Nourrissant une « littérature » abondante, la vie de Napoléon nous semblait définitivement écrite. C’était sans compter sur la curiosité et le talent de Jean-Paul Kauffmann. Car l’empereur est ici présenté sous un jour plus intime (sa part d’ombre en quelque sorte). Animé d’une passion dévastatrice (il mit l’europe à feu et à sang durant de longues années), Napoléon ne s’embarrassa pas, ou si peu, de ses sujets. Porté par une vision froide de la stratégie, il mit tout en oeuvre pour sa propre gloire. Aussi, sommes-nous touché d’apprendre qu’au soir de sa vie il pouvait s’émouvoir des paysages de Sainte-Hélène, lieu de sa retraite anticipée (et bien involontaire). Il est vrai que l’une de ses principales qualités était le discernement. Ne supportant pas les tièdes comme la politique du juste milieu, il vécut dans un état de surchauffe permanent. Mais dans cette île éloignée de tout et lui ayant passé le goût de l’évasion, il subit le poids d’un quotidien accablant, les humiliations des anglais, etc. Et trouva comme palliatif à ce manque (plus aucune conquête en vue) une vie faite d’expériences et d’occupations avec ses compagnons d’infortune (Las Cases, Montholon, Bertrand et Gourgaud).

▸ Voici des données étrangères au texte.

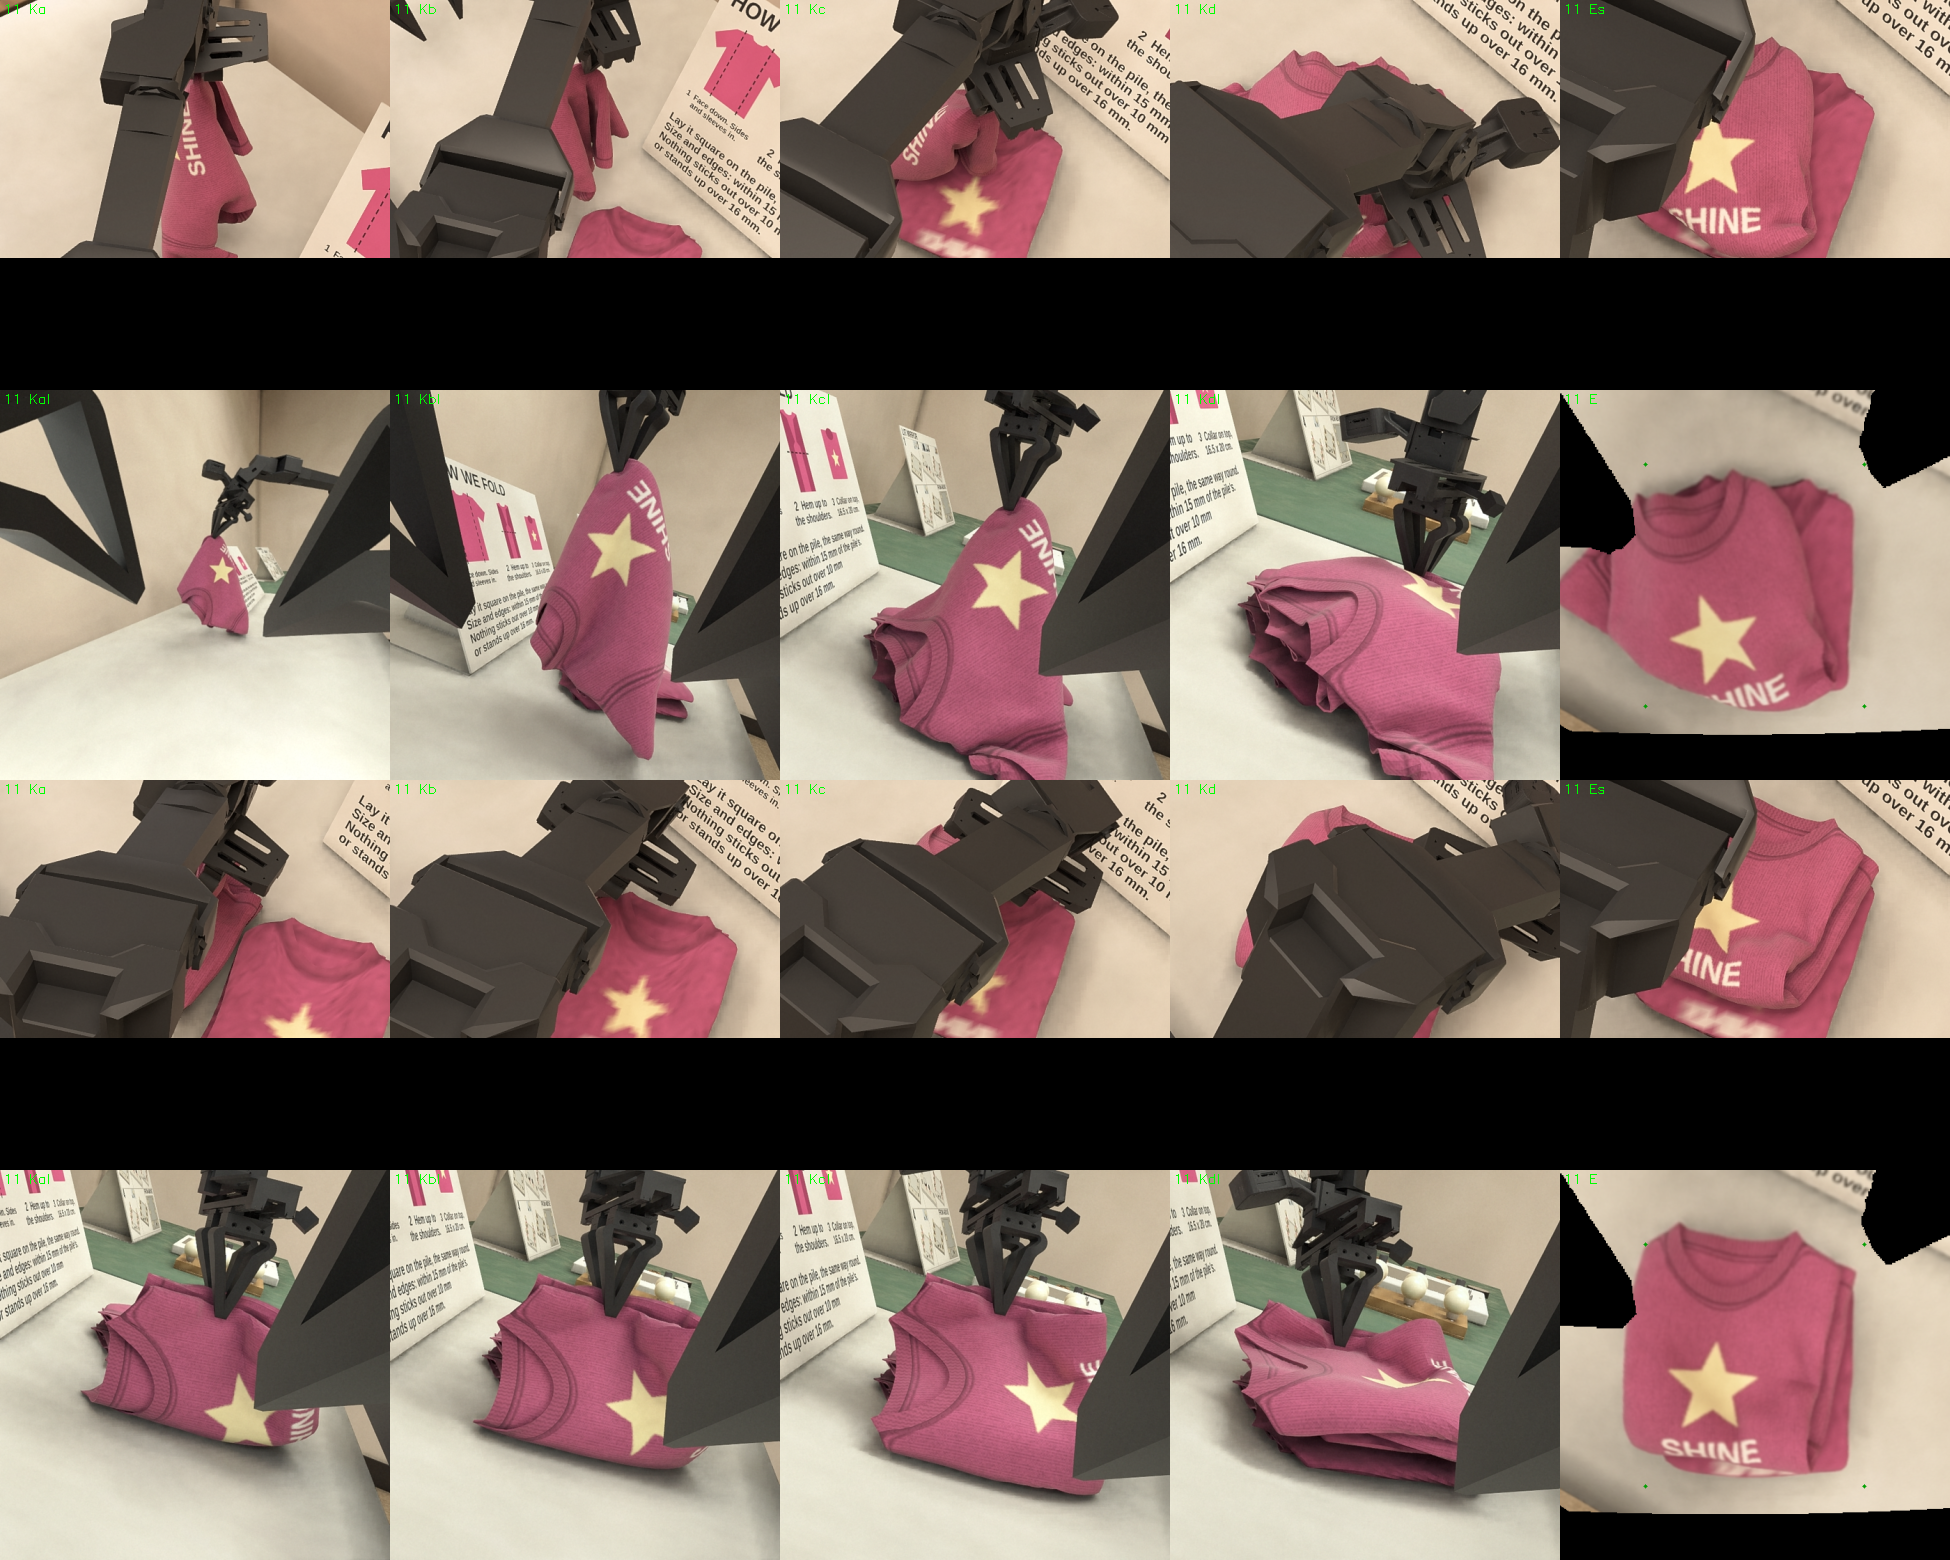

Parmi les pages les plus émouvantes de ce récit qui par moment est le portrait -en creux- de son auteur, citons Jean-Paul Kauffmann : « le temps, cette lente dévoration nocturne (…) La surface immobile des choses est travaillée par un ruminement sourd qui ronge la roche, la végétation, l’énergie des hommes »…

Redevenu le général Bonaparte, Napoléon atteignit entre 1815 et 1821 le stade ultime d’une mélancolie qu’il porta en lui toute sa vie. Ce qui ne l’empêcha pas de confesser sur cette terre hostile : « Ce n’est pas la faiblesse, c’est la force qui m’étouffe, c’est la vie qui me tue ». Dont acte.